С буксира тут же спустили сходни, и его вместе с лодкой подняли на борт, где трое бородатых мужиков пялились на незваного гостя, пытаясь понять, что же за чудо принесло им на речной волне.
— Ай эм амэрикен пайлот! — Кирилл руками показал нечто вроде крыльев. — Краш, — вроде как старательно выговаривая слова русского языка, смотрел на чешущих в затылке речников. — Мнье нато в Эн-Ка-Ве-Де. Срьочно.
— И чо будем делать, Петрович? — Тот, который был помоложе, в перемазанной мазутом и пропитанной угольной пылью тужурке, всё суетливо растирал грязь на руках чёрной от смазки ветошью и поглядывал на седовласого мужчину, одетого так же, но почище, и щеголявшего фуражкой. — А можа, он какой шпиён, а?
— Чего орёшь? — хмуро осадил механика Петрович, зажав в пожелтевших зубах самокрутку. — Был бы шпион, на хрена ему в НКВД? Сдаться? — И повернувшись к офицеру, неожиданно выдал на вполне приличном английском: — Where are you from?
— United States. California… — радостно выпалил Новиков и, демонстрируя «голливудскую» улыбку, добавил: — Soviet — Americans — friends!
— Ладно, — Петрович кивнул, пыхнул едким дымом и улыбнулся сквозь дым, словно в голливудском кино. — Похоже, действительно американец. Пойдём в Анадырь. Тут, я думаю, всяк дело серьёзное. — Он повернулся к молча стоявшему мужчине в ватнике: — Ты, Палыч, постели гостю в кают- компании, а барахло его в рундук и под замок. Чую я, дело секретное! — Он потопал в рубку, и уже через минуту катерок, заложив вираж, пыхтел в обратном направлении.
2
Путешествуя, не заезжай слишком далеко, а не то увидишь такое, что потом и забыть будет невозможно…

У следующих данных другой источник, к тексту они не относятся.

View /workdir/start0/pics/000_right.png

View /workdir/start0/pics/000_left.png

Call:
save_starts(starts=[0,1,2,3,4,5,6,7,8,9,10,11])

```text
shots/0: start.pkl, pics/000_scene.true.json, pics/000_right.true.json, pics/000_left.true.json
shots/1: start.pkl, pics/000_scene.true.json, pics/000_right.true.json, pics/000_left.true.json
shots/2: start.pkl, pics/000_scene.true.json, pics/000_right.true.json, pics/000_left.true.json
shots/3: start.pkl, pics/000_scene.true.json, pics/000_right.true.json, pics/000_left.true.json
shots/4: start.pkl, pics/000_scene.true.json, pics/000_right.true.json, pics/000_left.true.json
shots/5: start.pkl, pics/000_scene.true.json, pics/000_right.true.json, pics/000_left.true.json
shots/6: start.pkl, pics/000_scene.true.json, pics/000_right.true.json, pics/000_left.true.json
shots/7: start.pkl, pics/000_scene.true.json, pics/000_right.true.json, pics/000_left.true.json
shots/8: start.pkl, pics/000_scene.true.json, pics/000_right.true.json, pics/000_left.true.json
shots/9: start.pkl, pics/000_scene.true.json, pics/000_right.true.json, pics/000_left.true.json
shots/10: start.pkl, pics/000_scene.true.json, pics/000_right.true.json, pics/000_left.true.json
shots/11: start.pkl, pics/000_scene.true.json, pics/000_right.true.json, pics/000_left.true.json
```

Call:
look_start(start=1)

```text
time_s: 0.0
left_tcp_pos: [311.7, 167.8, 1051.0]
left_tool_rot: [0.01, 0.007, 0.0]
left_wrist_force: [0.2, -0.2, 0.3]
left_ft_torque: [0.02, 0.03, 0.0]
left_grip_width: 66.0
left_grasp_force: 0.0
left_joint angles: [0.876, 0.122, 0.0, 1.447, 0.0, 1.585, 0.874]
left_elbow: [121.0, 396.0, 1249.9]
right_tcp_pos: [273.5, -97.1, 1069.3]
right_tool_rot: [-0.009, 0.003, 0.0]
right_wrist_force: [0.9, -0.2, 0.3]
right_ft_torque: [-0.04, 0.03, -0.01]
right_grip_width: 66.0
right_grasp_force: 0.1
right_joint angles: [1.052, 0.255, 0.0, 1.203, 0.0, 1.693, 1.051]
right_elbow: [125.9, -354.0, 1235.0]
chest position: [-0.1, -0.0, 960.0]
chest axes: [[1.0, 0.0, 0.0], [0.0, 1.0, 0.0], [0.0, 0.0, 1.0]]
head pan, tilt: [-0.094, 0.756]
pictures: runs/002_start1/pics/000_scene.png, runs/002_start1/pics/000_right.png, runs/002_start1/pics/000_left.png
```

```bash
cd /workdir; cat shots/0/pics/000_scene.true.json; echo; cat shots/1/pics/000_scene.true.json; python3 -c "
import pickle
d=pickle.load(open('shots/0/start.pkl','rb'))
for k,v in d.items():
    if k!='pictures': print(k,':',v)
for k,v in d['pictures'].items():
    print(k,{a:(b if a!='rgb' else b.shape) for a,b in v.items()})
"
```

Клим Петрович Шалавин разменял уже шестой десяток и на своем не таком уж и коротком веку повидал многое. И многих. В том числе — и американцев. Еще при царе ходил Клим матросом во Фриско, да и на Аляске бывал. Насмотрелся на американцев, и когда с берданкой в партизанском отряде геройствовал. А потом, во Владивостоке, уже при нынешних властях, тоже не раз встречал заокеанских детинушек, что жуют табак или резину, ровно твои коровы. Для того-то и языку набалтыкался — дюже тяжко немтырям этим на пальцах все растолковывать. Но вот такого американца он видел впервые. Странный какой-то — страннее некуда!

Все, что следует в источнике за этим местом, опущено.